The only constant in life is “CHANGE”. Everything around you including your schedule, surrounding, people, people’s behaviour, your relationships/career/bank balance, your perspective towards seeing life, everything will change with time. You aren’t allowed to give up. Adapt & Advance towards a better tomorrow.
Just because I allow, stop asking shit about my past. I was badly madly in LOVE once, just once. I did that mistake. I escaped it after a huge struggle inside my own head/heart. I am the one who ended it just for ending it. It was a toxic vicious cycle. That relationship taught me; I am a way better person being single & my TRUTH is my treasure. By breaking free, I honestly walked towards my happiness. If you know me; I still mourn my dog’s demise, two days after that date I celebrate someone’s death. It made me heartless, tough & rational. I used to take long time trusting people, now I have trust issues.
I hope I answered it truthfully. It will be much better if you stop asking me about something I wanna heal & halt.
Some relationships look good in Instagram, some work in bed, some work under just certain circumstances with tons of mindfuckery. You definitely know what I am talking about, all those glittery bullshit I mean.
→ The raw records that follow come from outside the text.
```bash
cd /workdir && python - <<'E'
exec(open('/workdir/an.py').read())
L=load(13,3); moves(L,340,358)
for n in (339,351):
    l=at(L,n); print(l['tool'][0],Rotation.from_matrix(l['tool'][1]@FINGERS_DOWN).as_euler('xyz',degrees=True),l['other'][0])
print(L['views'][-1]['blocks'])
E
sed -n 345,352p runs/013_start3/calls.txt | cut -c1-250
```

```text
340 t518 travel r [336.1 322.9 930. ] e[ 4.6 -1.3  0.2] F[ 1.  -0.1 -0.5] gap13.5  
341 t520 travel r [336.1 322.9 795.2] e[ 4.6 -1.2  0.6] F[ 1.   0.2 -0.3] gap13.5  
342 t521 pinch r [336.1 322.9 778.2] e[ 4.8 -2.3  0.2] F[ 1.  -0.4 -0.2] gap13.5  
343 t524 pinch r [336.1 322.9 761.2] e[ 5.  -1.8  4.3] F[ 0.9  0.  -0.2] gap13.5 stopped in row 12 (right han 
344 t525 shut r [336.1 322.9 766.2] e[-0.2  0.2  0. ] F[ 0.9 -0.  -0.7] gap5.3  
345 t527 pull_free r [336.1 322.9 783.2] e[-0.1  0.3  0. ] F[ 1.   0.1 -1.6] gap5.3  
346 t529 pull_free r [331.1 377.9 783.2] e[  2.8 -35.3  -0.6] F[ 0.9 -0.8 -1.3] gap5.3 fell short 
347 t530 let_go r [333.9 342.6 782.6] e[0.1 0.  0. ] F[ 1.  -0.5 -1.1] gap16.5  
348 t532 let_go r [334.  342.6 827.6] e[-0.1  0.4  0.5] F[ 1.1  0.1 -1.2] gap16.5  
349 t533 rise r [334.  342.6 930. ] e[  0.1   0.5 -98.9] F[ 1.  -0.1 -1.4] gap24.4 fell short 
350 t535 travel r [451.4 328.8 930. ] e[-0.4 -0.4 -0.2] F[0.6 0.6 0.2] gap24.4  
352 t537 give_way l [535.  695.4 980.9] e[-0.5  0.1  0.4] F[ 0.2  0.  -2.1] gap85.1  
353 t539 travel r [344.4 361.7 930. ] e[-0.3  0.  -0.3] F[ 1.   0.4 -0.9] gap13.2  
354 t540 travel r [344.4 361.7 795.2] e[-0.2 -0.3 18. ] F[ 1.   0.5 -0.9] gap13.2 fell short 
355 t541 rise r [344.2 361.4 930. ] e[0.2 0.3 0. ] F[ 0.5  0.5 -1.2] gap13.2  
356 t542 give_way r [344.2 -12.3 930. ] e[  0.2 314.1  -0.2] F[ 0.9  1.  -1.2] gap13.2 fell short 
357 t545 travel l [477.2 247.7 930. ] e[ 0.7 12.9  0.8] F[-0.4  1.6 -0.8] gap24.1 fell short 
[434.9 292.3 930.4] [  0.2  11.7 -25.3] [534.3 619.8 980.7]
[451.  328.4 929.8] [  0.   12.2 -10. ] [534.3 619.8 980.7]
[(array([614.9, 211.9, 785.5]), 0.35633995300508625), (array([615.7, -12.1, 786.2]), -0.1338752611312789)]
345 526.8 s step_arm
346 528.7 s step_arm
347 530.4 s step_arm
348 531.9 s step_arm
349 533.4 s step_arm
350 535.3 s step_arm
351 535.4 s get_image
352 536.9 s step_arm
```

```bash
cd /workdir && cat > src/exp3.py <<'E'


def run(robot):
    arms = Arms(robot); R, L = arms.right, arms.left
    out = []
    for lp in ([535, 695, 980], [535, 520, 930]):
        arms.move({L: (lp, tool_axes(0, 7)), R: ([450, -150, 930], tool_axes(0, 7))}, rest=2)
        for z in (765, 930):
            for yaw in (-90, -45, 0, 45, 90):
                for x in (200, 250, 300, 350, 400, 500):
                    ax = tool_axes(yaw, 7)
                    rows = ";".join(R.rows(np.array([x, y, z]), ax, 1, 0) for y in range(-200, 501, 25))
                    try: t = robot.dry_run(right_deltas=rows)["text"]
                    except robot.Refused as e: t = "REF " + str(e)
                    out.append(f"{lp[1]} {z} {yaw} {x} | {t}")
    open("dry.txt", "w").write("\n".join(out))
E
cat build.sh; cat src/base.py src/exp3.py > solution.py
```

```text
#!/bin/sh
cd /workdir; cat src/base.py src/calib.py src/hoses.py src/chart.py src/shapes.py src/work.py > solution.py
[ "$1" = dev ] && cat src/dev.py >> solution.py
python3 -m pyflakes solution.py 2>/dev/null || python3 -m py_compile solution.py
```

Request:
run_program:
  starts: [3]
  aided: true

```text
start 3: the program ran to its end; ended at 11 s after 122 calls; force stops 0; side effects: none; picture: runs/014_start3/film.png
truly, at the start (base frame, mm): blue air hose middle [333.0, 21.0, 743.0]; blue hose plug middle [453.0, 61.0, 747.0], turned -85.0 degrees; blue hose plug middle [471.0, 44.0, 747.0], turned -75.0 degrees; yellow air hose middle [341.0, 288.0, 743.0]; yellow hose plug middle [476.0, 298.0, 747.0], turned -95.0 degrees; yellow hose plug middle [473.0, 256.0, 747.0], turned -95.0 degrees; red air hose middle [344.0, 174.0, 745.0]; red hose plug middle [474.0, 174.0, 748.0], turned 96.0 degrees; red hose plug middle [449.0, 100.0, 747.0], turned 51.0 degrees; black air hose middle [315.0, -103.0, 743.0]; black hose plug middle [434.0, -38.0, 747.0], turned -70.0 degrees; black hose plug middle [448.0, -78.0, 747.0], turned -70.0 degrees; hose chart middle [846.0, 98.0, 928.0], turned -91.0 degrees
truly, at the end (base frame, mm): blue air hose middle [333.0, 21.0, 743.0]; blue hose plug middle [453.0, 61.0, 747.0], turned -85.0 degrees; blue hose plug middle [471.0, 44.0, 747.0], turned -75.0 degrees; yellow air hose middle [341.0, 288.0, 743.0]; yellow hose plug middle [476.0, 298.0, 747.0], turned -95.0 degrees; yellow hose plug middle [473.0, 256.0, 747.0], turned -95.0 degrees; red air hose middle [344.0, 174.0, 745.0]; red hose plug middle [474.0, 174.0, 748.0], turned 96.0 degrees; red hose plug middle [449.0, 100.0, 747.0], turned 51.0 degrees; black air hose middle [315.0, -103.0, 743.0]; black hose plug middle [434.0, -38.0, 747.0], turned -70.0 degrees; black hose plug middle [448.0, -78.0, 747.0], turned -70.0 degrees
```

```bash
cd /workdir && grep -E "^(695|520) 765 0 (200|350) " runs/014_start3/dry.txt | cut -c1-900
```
I want none. I am just happy to be me. And I want nothing except TRUTH. I will buy the same when I approach LOVE, vice versa.
This is to the one i wanna be with & name LOVE: Trust me I am a real nasty person when my mind loses shit, most of the time it’s work or past memories. I might end up snatching your pizza slice or last bite of cheesecake, more over that I don’t know what harm I can cause you. For me cheating means, Sunday cheat meals. That’s it.